Victor in governor’s race still uncertain

OLYMPIA, Wash. – The closest governor’s race in Washington history was forced into a recount Wednesday as counties finished tallying the ballots and found only a few dozen votes separating the candidates out of 2.8 million cast.

Republican Dino Rossi, a former state senator, had a mere 92-vote lead over Democratic Attorney General Christine Gregoire with only about 2,000 votes outstanding. A recount is required by state law when there is less than a 2,000-vote margin.

"After this election, I’m going to have ‘Every vote counts’ tattooed on my forehead," said Gregoire spokesman Morton Brilliant.

Wednesday was the deadline for counting the ballots.

The recount means Washington voters may have to wait until Thanksgiving to find out who their next governor is – a stunning scenario considering the experts never thought it would be this close. Gregoire was considered the favorite.

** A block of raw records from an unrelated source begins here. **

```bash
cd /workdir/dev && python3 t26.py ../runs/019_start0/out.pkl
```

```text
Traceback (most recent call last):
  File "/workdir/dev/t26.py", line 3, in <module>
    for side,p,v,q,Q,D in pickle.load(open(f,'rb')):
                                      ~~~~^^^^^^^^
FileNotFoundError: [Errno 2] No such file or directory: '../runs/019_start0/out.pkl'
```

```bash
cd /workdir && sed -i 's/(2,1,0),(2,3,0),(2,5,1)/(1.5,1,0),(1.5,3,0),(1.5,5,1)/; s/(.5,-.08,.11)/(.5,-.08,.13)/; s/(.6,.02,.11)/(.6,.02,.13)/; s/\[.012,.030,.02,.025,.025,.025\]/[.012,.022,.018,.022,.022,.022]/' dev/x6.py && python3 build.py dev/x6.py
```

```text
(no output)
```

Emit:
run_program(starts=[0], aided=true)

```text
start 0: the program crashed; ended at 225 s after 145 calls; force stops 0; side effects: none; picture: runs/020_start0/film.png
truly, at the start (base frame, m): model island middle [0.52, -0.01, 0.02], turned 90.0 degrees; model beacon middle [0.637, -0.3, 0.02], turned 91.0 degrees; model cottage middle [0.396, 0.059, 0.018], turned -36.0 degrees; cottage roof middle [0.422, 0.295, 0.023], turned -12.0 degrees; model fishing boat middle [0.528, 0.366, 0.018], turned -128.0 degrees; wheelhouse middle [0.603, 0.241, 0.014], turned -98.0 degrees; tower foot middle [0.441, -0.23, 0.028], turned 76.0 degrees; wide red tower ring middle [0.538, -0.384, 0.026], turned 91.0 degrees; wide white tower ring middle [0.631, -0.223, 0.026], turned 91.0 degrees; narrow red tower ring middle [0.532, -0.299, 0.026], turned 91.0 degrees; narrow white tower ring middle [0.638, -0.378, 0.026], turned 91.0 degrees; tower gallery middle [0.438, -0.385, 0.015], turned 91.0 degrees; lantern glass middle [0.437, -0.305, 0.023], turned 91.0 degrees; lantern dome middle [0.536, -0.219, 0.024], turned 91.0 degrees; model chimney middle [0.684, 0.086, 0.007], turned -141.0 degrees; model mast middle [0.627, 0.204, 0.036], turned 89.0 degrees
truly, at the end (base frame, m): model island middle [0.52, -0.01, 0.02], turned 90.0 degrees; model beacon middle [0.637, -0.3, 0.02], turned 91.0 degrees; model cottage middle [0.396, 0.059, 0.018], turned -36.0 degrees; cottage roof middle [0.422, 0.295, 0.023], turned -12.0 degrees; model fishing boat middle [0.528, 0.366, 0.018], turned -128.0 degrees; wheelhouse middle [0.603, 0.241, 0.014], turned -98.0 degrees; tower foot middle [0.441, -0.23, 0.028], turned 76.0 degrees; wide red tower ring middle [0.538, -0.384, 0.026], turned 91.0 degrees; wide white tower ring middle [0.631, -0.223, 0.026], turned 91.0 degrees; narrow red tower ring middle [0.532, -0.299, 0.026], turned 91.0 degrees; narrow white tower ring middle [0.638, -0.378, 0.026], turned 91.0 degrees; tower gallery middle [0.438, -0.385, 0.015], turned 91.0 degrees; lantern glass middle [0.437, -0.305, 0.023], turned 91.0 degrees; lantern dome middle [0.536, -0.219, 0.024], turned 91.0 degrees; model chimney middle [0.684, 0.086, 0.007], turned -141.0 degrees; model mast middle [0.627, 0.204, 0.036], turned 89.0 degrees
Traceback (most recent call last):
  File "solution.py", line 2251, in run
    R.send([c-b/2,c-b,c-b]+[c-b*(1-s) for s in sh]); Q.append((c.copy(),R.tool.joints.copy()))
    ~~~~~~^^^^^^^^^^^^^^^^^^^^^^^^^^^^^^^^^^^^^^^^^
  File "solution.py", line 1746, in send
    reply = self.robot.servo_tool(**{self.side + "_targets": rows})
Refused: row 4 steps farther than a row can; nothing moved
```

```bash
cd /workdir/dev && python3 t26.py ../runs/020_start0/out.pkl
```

"We really aren’t going to know before we do this recount who the governor is going to be," said Secretary of State Sam Reed, a Republican who will oversee the recount process. "I feel sorry for Attorney General Gregoire and Senator Rossi."

Washington is one of two states (the other is Alaska) that allow voters to mail ballots on Election Day, so votes have trickled in at an agonizingly slow pace.

As political junkies across the country have recovered from their presidential election withdrawal, they have turned to the Washington governor’s race for entertainment. Gov. Gary Locke, a Democrat who is stepping down after two terms, said he has "never seen anything like this before."

"It’s fun, it’s exciting, it’s like a two-week playoff series. But it’s a lot more important than a ballgame," said Joe Arko, a Texas doctor who has been following the Washington election religiously on the internet.

The election is reminiscent of the 2000 U.S. Senate race in Washington that took several weeks of counting and recounting before Democrat Maria Cantwell was declared the winner over Republican incumbent Slade Gorton.

Washington is a Democrat-leaning state that has not elected a Republican governor since 1980. John Kerry won the state with 53 percent of the vote, Locke easily defeated Republican opponents in the past two elections, and Democrats control the Legislature.

So why is this election so close?

Gregoire was the Democrats’ wonder woman. Polished and popular, the 57-year-old attorney general won national recognition as lead negotiator of the national tobacco settlement in the late 1990s. But her campaign struggled to find a message that resonated with voters.

Rossi, meanwhile, surprised everyone with a slick, strong campaign that painted him as a compassionate conservative. The 45-year-old Rossi, a wealthy real estate agent, lacked name recognition outside his district, but his promise of a fresh start in state government caught on with voters.

"Gregoire ran a front-runner, media-based race, where she did not take controversial positions, and focused her resources on the media rather than the grass roots, and that’s very dangerous," said political scientist Ken Hoover, a professor at Western Washington University. "Rossi had a somewhat sharper message."

Washington elections are usually clean to the point of dullness. But the twists and turns in the vote counting have sparked conspiracy theories and court battles.

"We have arrived at the moment which all reasonable Washingtonians have dreaded for four years: the moment when the Court is asked to micromanage an election," Judge Dean Lum wrote in a decision ordering that certain provisional ballots be counted.